A acusação feita na polícia por Leandro Mendonça
(PSDB), denunciando Rui Reis (PV) de ter supostamente contratado
uma pessoa para agredi-lo nas eleições de 2004,
quando ambos pertenciam ao mesmo grupo político, sofreu
uma reviravolta na segunda-feira, 14. O suposto contratado, Júlio
Maria de Araújo, negou a versão de Mendonça.
Rui Reis pretende, agora, levar o caso à Comissão
de Ética da Câmara dos Vereadores, além de
exigir reparação na Justiça.
Araújo figura como testemunha num inquérito policial
confuso, provocado pelo prefeito Adilson Donizeti (PSDB) e por
Leandro Mendonça contra Rui Reis no final de março.
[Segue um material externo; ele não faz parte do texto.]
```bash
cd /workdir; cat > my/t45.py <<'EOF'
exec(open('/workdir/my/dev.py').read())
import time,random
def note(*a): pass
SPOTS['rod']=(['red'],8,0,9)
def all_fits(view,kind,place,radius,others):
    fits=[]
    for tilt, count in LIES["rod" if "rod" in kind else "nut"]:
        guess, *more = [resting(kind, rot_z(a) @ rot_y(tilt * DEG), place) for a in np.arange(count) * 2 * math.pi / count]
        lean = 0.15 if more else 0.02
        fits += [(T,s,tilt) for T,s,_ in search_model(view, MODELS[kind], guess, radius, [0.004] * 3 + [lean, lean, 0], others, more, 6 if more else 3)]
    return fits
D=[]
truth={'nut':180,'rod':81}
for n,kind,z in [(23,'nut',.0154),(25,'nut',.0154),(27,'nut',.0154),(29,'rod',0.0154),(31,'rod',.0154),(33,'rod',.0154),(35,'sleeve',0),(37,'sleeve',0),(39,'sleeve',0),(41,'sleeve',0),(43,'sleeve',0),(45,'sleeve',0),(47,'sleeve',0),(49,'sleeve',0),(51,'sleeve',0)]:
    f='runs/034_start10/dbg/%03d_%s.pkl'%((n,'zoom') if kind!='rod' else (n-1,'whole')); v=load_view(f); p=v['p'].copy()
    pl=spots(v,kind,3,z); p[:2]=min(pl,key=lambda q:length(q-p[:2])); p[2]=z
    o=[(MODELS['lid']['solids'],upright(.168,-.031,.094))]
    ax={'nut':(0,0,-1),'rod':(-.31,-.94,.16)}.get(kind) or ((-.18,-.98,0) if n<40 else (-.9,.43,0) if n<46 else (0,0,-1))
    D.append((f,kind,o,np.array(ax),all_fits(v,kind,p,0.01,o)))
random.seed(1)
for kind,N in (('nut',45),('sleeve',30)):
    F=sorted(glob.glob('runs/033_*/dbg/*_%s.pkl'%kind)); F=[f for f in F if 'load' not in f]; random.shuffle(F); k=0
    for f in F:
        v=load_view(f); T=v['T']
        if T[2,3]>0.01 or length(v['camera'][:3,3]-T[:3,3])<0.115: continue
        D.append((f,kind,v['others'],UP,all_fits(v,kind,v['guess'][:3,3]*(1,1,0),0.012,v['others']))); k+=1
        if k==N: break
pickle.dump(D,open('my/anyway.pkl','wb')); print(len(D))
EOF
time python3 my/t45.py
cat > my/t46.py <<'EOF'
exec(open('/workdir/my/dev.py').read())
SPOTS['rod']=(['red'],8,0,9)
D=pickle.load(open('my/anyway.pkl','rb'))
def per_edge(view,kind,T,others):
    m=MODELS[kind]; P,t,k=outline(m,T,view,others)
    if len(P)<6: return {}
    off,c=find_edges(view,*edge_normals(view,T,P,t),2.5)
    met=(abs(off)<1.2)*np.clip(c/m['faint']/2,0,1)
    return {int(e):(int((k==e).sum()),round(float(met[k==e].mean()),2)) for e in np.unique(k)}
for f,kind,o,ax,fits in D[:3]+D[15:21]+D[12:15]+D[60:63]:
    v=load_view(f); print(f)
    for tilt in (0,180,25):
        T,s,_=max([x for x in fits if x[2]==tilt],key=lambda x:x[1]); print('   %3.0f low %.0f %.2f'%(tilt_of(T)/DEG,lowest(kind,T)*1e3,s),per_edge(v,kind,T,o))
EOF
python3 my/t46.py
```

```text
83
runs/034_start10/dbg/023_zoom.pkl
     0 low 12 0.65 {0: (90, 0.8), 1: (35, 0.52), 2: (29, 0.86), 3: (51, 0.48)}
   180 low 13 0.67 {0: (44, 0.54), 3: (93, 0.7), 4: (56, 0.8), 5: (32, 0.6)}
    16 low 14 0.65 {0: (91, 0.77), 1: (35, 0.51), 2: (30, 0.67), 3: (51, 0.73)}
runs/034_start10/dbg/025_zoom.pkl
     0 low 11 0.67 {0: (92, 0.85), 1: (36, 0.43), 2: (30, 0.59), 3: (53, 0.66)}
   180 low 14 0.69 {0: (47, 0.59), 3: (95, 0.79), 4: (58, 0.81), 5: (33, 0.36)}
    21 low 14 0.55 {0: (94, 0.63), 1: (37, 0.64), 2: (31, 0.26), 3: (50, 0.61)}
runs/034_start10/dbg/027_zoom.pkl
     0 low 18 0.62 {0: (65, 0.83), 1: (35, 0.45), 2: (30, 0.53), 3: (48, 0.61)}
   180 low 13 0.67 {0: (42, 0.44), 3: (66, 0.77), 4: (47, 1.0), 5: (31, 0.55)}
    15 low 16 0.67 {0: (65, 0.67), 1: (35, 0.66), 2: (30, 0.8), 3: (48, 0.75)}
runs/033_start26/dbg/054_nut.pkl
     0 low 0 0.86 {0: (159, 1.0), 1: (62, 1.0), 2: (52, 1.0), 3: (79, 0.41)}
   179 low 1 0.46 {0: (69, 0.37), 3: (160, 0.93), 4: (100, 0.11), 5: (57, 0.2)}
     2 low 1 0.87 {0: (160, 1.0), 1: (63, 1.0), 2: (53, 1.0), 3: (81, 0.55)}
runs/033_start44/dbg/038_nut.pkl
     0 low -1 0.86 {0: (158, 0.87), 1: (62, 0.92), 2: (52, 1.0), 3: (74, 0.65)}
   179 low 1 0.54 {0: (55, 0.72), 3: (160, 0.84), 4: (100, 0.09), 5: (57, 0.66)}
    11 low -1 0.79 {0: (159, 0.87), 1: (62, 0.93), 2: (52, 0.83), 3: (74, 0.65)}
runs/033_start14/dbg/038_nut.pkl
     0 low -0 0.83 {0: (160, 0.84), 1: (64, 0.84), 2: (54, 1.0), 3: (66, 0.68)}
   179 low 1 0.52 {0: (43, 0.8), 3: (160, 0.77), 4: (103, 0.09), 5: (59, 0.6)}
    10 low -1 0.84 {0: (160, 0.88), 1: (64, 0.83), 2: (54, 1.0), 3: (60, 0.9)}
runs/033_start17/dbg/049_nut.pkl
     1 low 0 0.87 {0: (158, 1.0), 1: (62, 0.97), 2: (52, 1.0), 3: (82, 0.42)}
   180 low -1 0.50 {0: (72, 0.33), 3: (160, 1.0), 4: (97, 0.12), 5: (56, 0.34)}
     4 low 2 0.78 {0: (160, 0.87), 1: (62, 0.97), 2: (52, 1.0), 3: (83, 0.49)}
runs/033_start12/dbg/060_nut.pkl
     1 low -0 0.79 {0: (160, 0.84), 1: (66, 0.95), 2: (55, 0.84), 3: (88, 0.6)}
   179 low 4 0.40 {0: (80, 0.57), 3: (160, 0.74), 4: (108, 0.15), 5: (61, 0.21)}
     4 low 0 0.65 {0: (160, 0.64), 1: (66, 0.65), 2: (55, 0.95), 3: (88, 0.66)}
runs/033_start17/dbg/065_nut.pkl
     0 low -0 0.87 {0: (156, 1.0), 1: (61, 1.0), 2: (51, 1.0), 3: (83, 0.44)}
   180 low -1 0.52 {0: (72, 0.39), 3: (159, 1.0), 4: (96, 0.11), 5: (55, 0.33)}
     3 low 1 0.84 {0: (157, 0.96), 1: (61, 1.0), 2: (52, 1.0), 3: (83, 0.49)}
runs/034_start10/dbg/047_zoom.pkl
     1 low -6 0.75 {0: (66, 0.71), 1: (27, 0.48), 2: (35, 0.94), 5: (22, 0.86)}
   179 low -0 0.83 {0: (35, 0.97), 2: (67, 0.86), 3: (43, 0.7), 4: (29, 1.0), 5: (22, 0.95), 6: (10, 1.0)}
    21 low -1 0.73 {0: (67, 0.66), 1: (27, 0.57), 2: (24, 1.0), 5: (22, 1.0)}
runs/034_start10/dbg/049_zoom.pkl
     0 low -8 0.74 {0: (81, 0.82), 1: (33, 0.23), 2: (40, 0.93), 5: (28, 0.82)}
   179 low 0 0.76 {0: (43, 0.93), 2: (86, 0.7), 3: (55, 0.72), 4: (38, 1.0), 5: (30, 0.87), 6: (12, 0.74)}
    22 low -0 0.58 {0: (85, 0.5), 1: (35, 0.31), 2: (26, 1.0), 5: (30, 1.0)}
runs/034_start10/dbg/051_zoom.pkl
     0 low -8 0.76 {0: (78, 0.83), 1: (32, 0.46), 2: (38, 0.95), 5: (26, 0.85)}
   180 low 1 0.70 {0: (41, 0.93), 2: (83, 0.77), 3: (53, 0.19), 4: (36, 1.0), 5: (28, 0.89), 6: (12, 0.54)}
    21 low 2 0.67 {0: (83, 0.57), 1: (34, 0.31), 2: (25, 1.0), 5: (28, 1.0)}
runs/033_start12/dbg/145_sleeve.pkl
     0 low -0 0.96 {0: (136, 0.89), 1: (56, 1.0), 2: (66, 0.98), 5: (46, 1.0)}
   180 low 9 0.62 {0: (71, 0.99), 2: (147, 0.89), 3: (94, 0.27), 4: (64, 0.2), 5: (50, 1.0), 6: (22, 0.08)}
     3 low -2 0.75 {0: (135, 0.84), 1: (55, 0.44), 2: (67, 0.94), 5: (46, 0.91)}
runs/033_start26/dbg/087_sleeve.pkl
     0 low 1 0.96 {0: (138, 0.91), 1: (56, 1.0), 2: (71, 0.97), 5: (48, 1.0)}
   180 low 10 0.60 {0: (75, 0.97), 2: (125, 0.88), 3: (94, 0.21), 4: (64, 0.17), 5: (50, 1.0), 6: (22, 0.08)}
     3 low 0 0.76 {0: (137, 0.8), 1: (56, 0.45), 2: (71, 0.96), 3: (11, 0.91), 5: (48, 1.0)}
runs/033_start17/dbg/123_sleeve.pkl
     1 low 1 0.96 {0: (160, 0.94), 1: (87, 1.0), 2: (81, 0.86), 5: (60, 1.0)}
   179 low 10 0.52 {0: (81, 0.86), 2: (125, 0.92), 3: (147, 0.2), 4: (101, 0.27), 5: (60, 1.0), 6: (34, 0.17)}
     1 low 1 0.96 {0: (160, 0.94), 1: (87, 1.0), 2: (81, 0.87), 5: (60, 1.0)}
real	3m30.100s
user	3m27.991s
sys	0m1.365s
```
Em seu depoimento, Donizeti afirmou temer até por sua integridade
física em razão de sua rivalidade com Rui que, segundo
ele, é alimentada pelo DEBATE. O prefeito disse
ter ficado sabendo que, durante as eleições de 2004,
segundo testemunhas, Rui teria expressado a vontade de contratar
pessoas para dar um jeito em Leandro. Ainda de acordo
com o depoimento, o prefeito ficou sabendo que Araújo procurou
Leandro para avisar que fora contratado por Rui para realizar
o serviço.
Em declarações à polícia, Leandro
afirma que Araújo o procurou no dia 27 de março
deste ano, quando teria confessado que, durante a eleição
municipal, Rui Reis o teria contratado para que arrumasse
umas pessoas e desse uma surra em Leandro. De acordo com
as declarações, o tucano procurou Araújo
mais de uma vez antes de registrar queixa contra Rui Reis.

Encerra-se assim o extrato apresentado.